Des vies insignifiantes, il y en a plus d’une en ce bas monde. Celle d’Alex Claudet, le personnage principal de cette trilogie aux accents de tragédie, fait un peu froid dans le dos. Incapable d’échanger le moindre mot avec la femme qu’il aime encore, traité comme le dernier des chiens par son patron, régulièrement battu et humilié par des petites frappes au coin de sa rue, Marco, le seul véritable ami qu’il fréquente, se terre dans un appartement, aux fenêtres régulièrement repeintes en noir … Difficile de ne pas sombrer définitivement, à moins de se convaincre que la fille court vêtue et peu farouche de la compta, s’intéresse un temps soit peu à vous et ne soit pas insensible à votre numéro de charme. Ou de voir le meurtre atroce de son chef tyrannique comme un faits divers tombé du ciel. Mais il y a des bouées auxquelles on s’accroche qui ont vite fait de se révéler des enclumes qui vous envoient direct au fond du trou…
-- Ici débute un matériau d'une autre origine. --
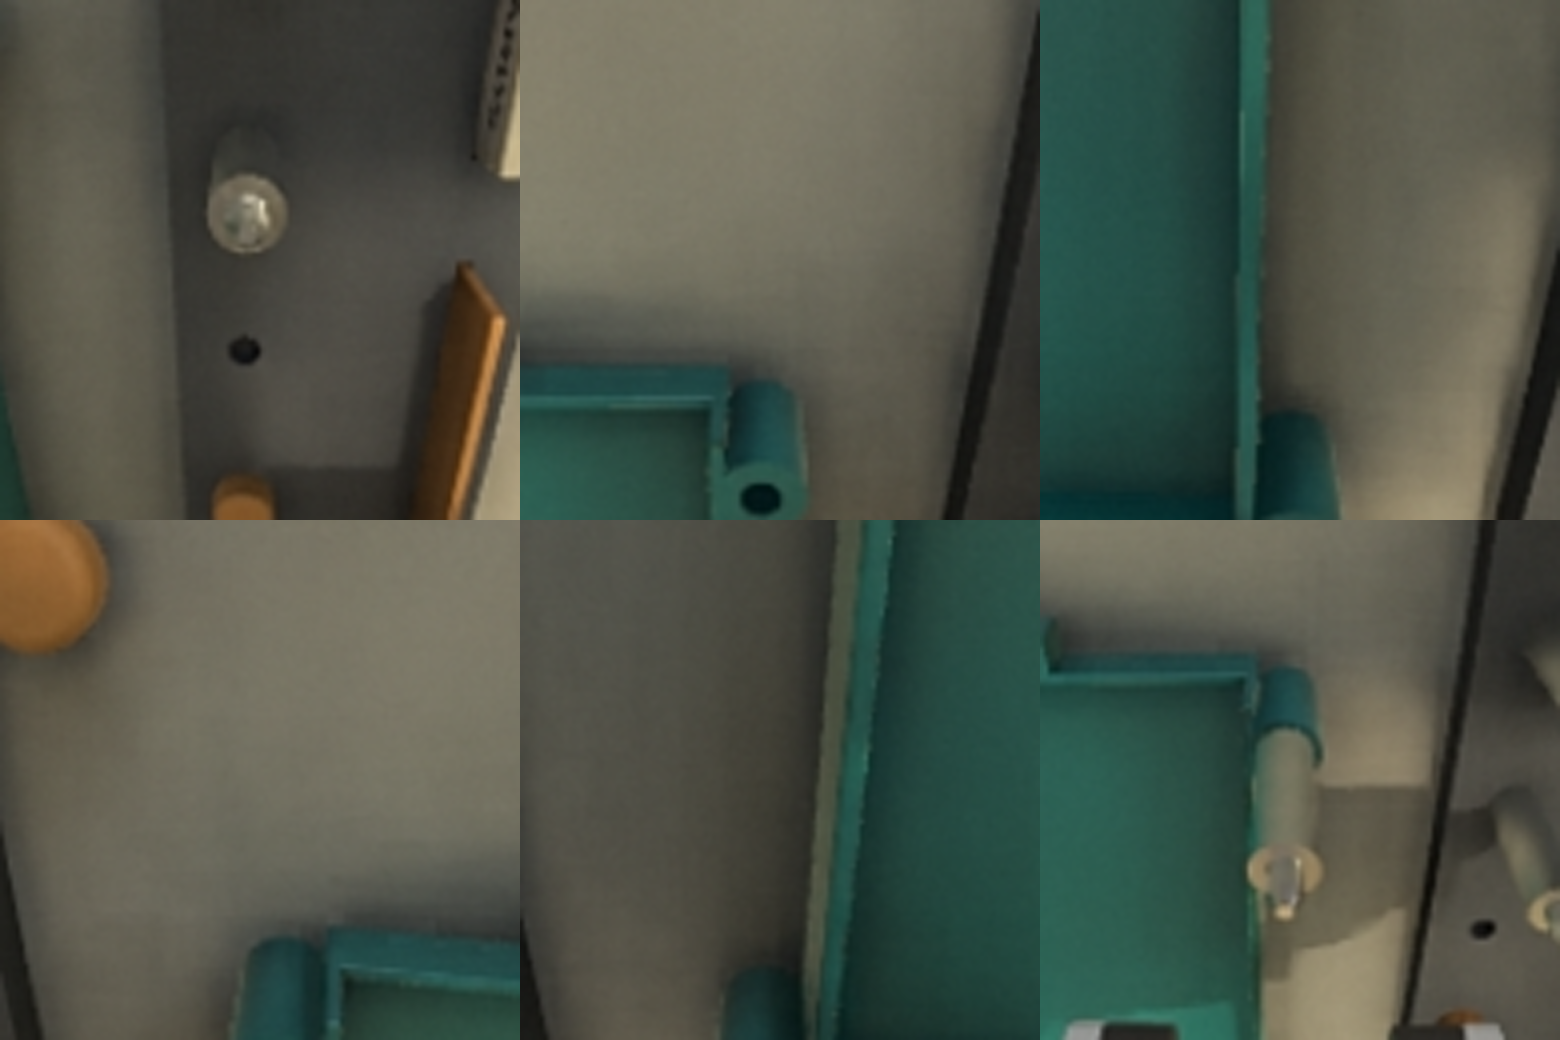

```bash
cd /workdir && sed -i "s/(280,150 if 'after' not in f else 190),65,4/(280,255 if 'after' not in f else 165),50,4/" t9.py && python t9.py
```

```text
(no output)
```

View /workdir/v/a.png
Le deuxième volet de ce triptyque très noir revient un peu plus sur le personnage de Mélina, la femme de Claudet, et s’attache à donner son point de vue sur leur histoire d’amour, sur son silence volontaire depuis qu’elle a appris qu’Alex ne lui donnerait pas d’enfant, et surtout, ce que lui a un jour dit Marco sur le douloureux passé de son mari, que tout le monde s’obstine à appeler Terry, lui rappelant constamment une époque honnie. Et parallèlement à cette histoire intime, l’enquête de la police sur le meurtre du directeur et de sa famille explore une autre voie, installant même un début de suspense… Tout cela est dessiné avec une grande aisance par Jean-Christophe Pol, qui utilise toutes les ressources de la planche pour raconter son histoire : des cases pleines pages, d’autres détourées ou biseautées, des pages quasi-muettes ou à l’inverse très bavardes, un lettrage en accord avec les mots et les actions des personnages… Bref, un album à ne pas rater, en attendant le troisième acte, annoncé pour le printemps 2007.
Une âme à l’amer, akt 2
Scénario et dessin Jean-Christophe Pol (Jicépol)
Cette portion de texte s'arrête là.